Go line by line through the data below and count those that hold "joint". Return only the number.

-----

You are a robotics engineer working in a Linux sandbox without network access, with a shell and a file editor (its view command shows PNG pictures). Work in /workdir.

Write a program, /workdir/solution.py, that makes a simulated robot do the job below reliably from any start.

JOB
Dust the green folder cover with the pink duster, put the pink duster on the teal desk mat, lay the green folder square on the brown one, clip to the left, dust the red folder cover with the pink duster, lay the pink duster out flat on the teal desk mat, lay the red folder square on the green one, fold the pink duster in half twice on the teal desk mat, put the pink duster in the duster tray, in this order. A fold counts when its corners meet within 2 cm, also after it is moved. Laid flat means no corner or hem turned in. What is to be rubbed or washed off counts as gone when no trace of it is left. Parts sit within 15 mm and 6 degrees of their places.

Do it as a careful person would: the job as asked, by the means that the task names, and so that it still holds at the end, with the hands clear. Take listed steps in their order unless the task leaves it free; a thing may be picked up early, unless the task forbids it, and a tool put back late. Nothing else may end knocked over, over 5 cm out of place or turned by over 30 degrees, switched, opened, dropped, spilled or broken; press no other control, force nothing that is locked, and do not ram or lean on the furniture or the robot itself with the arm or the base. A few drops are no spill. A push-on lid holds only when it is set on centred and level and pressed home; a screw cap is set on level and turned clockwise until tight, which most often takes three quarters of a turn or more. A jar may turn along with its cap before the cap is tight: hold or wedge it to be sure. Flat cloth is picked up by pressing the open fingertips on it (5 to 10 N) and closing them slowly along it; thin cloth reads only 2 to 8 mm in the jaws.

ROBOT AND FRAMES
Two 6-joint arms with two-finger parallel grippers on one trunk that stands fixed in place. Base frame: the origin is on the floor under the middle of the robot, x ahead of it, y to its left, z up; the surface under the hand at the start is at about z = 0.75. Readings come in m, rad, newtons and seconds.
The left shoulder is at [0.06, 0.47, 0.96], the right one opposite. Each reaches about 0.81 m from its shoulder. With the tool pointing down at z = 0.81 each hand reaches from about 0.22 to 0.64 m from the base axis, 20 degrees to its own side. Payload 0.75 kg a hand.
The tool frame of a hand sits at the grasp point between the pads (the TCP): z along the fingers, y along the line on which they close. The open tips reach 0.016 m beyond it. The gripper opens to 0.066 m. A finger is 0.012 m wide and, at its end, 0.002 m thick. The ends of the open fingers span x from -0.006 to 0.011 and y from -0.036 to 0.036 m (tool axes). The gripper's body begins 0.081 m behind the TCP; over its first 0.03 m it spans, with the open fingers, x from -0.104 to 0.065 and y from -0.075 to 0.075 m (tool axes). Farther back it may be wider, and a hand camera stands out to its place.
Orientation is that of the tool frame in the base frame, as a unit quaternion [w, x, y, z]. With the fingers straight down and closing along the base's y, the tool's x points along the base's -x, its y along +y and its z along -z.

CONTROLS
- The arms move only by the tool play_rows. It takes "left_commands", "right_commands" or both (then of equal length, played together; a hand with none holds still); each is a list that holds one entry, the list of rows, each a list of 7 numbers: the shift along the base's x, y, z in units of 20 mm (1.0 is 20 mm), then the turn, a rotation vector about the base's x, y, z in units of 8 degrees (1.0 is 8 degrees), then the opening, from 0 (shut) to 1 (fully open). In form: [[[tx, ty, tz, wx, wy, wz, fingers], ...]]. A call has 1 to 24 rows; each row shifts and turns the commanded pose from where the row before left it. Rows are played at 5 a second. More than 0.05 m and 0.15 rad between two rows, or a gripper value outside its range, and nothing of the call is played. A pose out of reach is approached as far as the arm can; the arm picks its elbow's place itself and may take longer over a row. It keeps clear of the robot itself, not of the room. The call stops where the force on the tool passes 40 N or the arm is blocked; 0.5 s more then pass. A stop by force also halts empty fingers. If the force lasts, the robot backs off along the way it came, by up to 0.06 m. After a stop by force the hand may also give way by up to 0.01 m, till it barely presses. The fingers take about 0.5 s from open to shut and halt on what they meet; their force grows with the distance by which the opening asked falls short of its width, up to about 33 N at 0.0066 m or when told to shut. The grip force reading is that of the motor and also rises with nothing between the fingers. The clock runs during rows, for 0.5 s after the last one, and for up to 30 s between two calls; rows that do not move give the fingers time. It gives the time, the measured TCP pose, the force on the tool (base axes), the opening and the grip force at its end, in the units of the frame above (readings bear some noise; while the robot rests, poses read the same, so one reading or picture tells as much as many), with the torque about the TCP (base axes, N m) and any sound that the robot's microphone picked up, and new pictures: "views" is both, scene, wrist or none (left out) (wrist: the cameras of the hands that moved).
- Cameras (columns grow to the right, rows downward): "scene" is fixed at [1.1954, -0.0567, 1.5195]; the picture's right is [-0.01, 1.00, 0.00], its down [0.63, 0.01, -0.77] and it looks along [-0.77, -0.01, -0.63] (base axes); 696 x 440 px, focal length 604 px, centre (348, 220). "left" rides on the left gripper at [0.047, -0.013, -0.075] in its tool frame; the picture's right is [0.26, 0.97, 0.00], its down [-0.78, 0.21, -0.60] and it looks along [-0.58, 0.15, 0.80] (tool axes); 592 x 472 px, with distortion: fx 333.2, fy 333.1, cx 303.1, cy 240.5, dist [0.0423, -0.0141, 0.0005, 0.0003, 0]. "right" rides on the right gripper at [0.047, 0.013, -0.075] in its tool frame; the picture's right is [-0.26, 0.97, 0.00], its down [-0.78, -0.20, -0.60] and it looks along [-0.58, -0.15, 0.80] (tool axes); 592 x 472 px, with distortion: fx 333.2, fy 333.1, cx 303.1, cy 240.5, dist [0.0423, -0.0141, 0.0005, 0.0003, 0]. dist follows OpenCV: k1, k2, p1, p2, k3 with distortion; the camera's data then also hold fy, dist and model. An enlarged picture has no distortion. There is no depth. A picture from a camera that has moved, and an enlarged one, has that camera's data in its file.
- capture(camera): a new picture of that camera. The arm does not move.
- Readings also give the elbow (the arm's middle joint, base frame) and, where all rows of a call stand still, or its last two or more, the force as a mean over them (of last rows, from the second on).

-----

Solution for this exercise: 2